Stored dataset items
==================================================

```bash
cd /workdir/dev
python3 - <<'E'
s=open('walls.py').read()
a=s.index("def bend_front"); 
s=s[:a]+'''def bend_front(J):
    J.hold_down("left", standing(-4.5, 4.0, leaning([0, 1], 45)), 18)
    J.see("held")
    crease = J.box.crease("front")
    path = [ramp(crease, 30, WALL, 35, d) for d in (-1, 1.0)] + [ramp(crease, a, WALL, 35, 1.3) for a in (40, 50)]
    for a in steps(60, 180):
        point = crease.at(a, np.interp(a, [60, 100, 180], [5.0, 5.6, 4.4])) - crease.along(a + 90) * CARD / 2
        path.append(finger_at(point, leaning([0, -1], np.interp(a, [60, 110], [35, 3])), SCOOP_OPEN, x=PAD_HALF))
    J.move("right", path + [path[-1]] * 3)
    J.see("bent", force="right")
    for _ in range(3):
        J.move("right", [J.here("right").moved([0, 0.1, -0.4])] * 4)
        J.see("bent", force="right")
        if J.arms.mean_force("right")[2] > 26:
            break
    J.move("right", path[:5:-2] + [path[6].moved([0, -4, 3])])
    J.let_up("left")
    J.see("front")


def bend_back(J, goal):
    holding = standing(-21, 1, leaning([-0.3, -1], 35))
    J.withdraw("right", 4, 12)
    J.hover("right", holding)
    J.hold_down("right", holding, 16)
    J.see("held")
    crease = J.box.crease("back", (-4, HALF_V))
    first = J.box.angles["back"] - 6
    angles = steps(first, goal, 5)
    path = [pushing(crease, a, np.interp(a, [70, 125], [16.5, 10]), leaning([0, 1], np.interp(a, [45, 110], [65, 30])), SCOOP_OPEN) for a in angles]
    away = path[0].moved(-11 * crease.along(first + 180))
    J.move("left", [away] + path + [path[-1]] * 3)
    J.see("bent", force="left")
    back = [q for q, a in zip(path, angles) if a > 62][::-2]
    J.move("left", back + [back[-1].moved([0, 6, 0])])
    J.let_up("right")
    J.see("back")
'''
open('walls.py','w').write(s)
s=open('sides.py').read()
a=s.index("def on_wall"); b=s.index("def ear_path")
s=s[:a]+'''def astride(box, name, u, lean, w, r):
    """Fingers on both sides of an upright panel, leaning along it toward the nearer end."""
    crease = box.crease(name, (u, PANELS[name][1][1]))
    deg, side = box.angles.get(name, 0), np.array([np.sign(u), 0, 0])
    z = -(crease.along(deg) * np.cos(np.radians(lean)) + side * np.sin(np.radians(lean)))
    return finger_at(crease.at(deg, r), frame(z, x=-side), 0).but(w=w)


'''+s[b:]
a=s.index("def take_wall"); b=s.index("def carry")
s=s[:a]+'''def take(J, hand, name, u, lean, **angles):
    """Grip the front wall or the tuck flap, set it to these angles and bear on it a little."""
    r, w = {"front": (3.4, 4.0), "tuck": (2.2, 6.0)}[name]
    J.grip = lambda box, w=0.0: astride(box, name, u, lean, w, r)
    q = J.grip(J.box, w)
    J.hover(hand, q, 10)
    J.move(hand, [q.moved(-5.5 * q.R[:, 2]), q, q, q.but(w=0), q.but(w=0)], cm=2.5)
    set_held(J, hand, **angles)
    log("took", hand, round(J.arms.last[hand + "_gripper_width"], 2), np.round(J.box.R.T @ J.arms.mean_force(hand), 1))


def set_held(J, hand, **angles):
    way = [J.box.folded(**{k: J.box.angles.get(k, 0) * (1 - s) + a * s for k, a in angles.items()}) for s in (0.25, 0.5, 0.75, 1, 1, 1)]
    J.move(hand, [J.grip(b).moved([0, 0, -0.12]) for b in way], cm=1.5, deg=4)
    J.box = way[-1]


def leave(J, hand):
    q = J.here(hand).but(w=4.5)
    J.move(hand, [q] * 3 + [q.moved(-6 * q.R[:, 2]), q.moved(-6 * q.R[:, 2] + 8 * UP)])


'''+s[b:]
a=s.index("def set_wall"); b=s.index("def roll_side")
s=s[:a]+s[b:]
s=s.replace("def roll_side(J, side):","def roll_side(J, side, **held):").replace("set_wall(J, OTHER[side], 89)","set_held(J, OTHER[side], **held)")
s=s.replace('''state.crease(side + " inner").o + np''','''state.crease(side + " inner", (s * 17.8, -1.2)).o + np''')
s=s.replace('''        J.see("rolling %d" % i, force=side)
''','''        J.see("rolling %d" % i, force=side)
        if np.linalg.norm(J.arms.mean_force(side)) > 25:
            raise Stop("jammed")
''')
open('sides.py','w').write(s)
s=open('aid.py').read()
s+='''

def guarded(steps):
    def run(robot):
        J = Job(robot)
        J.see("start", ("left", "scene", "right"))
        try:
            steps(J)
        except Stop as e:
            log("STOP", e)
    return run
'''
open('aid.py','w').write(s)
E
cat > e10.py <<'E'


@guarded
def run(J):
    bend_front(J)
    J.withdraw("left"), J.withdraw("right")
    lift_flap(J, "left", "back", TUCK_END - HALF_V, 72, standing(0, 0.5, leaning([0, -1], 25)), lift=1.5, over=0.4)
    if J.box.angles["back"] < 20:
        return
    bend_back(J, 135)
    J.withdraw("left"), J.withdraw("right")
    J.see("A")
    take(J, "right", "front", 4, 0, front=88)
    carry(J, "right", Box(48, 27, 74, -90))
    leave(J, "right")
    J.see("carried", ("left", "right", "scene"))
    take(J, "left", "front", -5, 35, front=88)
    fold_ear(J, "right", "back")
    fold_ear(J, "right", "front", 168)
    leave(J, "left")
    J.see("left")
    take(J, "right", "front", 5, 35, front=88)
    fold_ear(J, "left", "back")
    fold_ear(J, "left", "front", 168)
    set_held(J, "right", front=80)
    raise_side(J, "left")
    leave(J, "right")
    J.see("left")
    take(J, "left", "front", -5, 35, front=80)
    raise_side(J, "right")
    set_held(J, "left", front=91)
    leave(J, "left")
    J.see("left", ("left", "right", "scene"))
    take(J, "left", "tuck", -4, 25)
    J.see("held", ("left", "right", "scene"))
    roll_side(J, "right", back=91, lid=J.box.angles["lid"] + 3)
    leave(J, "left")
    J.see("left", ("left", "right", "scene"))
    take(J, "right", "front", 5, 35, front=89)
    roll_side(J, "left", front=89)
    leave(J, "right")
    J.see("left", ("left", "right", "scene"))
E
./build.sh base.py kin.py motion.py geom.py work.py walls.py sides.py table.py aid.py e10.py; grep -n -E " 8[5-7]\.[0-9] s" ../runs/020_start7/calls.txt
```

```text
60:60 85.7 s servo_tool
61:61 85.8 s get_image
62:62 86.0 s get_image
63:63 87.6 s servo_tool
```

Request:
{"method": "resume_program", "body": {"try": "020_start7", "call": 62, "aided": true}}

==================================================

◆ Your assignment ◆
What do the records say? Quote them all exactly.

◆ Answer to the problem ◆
```bash
cd /workdir/dev
python3 - <<'E'
s=open('walls.py').read()
a=s.index("def bend_front"); 
s=s[:a]+'''def bend_front(J):
    J.hold_down("left", standing(-4.5, 4.0, leaning([0, 1], 45)), 18)
    J.see("held")
    crease = J.box.crease("front")
    path = [ramp(crease, 30, WALL, 35, d) for d in (-1, 1.0)] + [ramp(crease, a, WALL, 35, 1.3) for a in (40, 50)]
    for a in steps(60, 180):
        point = crease.at(a, np.interp(a, [60, 100, 180], [5.0, 5.6, 4.4])) - crease.along(a + 90) * CARD / 2
        path.append(finger_at(point, leaning([0, -1], np.interp(a, [60, 110], [35, 3])), SCOOP_OPEN, x=PAD_HALF))
    J.move("right", path + [path[-1]] * 3)
    J.see("bent", force="right")
    for _ in range(3):
        J.move("right", [J.here("right").moved([0, 0.1, -0.4])] * 4)
        J.see("bent", force="right")
        if J.arms.mean_force("right")[2] > 26:
            break
    J.move("right", path[:5:-2] + [path[6].moved([0, -4, 3])])
    J.let_up("left")
    J.see("front")


def bend_back(J, goal):
    holding = standing(-21, 1, leaning([-0.3, -1], 35))
    J.withdraw("right", 4, 12)
    J.hover("right", holding)
    J.hold_down("right", holding, 16)
    J.see("held")
    crease = J.box.crease("back", (-4, HALF_V))
    first = J.box.angles["back"] - 6
    angles = steps(first, goal, 5)
    path = [pushing(crease, a, np.interp(a, [70, 125], [16.5, 10]), leaning([0, 1], np.interp(a, [45, 110], [65, 30])), SCOOP_OPEN) for a in angles]
    away = path[0].moved(-11 * crease.along(first + 180))
    J.move("left", [away] + path + [path[-1]] * 3)
    J.see("bent", force="left")
    back = [q for q, a in zip(path, angles) if a > 62][::-2]
    J.move("left", back + [back[-1].moved([0, 6, 0])])
    J.let_up("right")
    J.see("back")
'''
open('walls.py','w').write(s)
s=open('sides.py').read()
a=s.index("def on_wall"); b=s.index("def ear_path")
s=s[:a]+'''def astride(box, name, u, lean, w, r):
    """Fingers on both sides of an upright panel, leaning along it toward the nearer end."""
    crease = box.crease(name, (u, PANELS[name][1][1]))
    deg, side = box.angles.get(name, 0), np.array([np.sign(u), 0, 0])
    z = -(crease.along(deg) * np.cos(np.radians(lean)) + side * np.sin(np.radians(lean)))
    return finger_at(crease.at(deg, r), frame(z, x=-side), 0).but(w=w)


'''+s[b:]
a=s.index("def take_wall"); b=s.index("def carry")
s=s[:a]+'''def take(J, hand, name, u, lean, **angles):
    """Grip the front wall or the tuck flap, set it to these angles and bear on it a little."""
    r, w = {"front": (3.4, 4.0), "tuck": (2.2, 6.0)}[name]
    J.grip = lambda box, w=0.0: astride(box, name, u, lean, w, r)
    q = J.grip(J.box, w)
    J.hover(hand, q, 10)
    J.move(hand, [q.moved(-5.5 * q.R[:, 2]), q, q, q.but(w=0), q.but(w=0)], cm=2.5)
    set_held(J, hand, **angles)
    log("took", hand, round(J.arms.last[hand + "_gripper_width"], 2), np.round(J.box.R.T @ J.arms.mean_force(hand), 1))


def set_held(J, hand, **angles):
    way = [J.box.folded(**{k: J.box.angles.get(k, 0) * (1 - s) + a * s for k, a in angles.items()}) for s in (0.25, 0.5, 0.75, 1, 1, 1)]
    J.move(hand, [J.grip(b).moved([0, 0, -0.12]) for b in way], cm=1.5, deg=4)
    J.box = way[-1]


def leave(J, hand):
    q = J.here(hand).but(w=4.5)
    J.move(hand, [q] * 3 + [q.moved(-6 * q.R[:, 2]), q.moved(-6 * q.R[:, 2] + 8 * UP)])


'''+s[b:]
a=s.index("def set_wall"); b=s.index("def roll_side")
s=s[:a]+s[b:]
s=s.replace("def roll_side(J, side):","def roll_side(J, side, **held):").replace("set_wall(J, OTHER[side], 89)","set_held(J, OTHER[side], **held)")
s=s.replace('''state.crease(side + " inner").o + np''','''state.crease(side + " inner", (s * 17.8, -1.2)).o + np''')
s=s.replace('''        J.see("rolling %d" % i, force=side)
''','''        J.see("rolling %d" % i, force=side)
        if np.linalg.norm(J.arms.mean_force(side)) > 25:
            raise Stop("jammed")
''')
open('sides.py','w').write(s)
s=open('aid.py').read()
s+='''

def guarded(steps):
    def run(robot):
        J = Job(robot)
        J.see("start", ("left", "scene", "right"))
        try:
            steps(J)
        except Stop as e:
            log("STOP", e)
    return run
'''
open('aid.py','w').write(s)
E
cat > e10.py <<'E'


@guarded
def run(J):
    bend_front(J)
    J.withdraw("left"), J.withdraw("right")
    lift_flap(J, "left", "back", TUCK_END - HALF_V, 72, standing(0, 0.5, leaning([0, -1], 25)), lift=1.5, over=0.4)
    if J.box.angles["back"] < 20:
        return
    bend_back(J, 135)
    J.withdraw("left"), J.withdraw("right")
    J.see("A")
    take(J, "right", "front", 4, 0, front=88)
    carry(J, "right", Box(48, 27, 74, -90))
    leave(J, "right")
    J.see("carried", ("left", "right", "scene"))
    take(J, "left", "front", -5, 35, front=88)
    fold_ear(J, "right", "back")
    fold_ear(J, "right", "front", 168)
    leave(J, "left")
    J.see("left")
    take(J, "right", "front", 5, 35, front=88)
    fold_ear(J, "left", "back")
    fold_ear(J, "left", "front", 168)
    set_held(J, "right", front=80)
    raise_side(J, "left")
    leave(J, "right")
    J.see("left")
    take(J, "left", "front", -5, 35, front=80)
    raise_side(J, "right")
    set_held(J, "left", front=91)
    leave(J, "left")
    J.see("left", ("left", "right", "scene"))
    take(J, "left", "tuck", -4, 25)
    J.see("held", ("left", "right", "scene"))
    roll_side(J, "right", back=91, lid=J.box.angles["lid"] + 3)
    leave(J, "left")
    J.see("left", ("left", "right", "scene"))
    take(J, "right", "front", 5, 35, front=89)
    roll_side(J, "left", front=89)
    leave(J, "right")
    J.see("left", ("left", "right", "scene"))
E
./build.sh base.py kin.py motion.py geom.py work.py walls.py sides.py table.py aid.py e10.py; grep -n -E " 8[5-7]\.[0-9] s" ../runs/020_start7/calls.txt
```

```text
60:60 85.7 s servo_tool
61:61 85.8 s get_image
62:62 86.0 s get_image
63:63 87.6 s servo_tool
```

Request:
{"method": "resume_program", "body": {"try": "020_start7", "call": 62, "aided": true}}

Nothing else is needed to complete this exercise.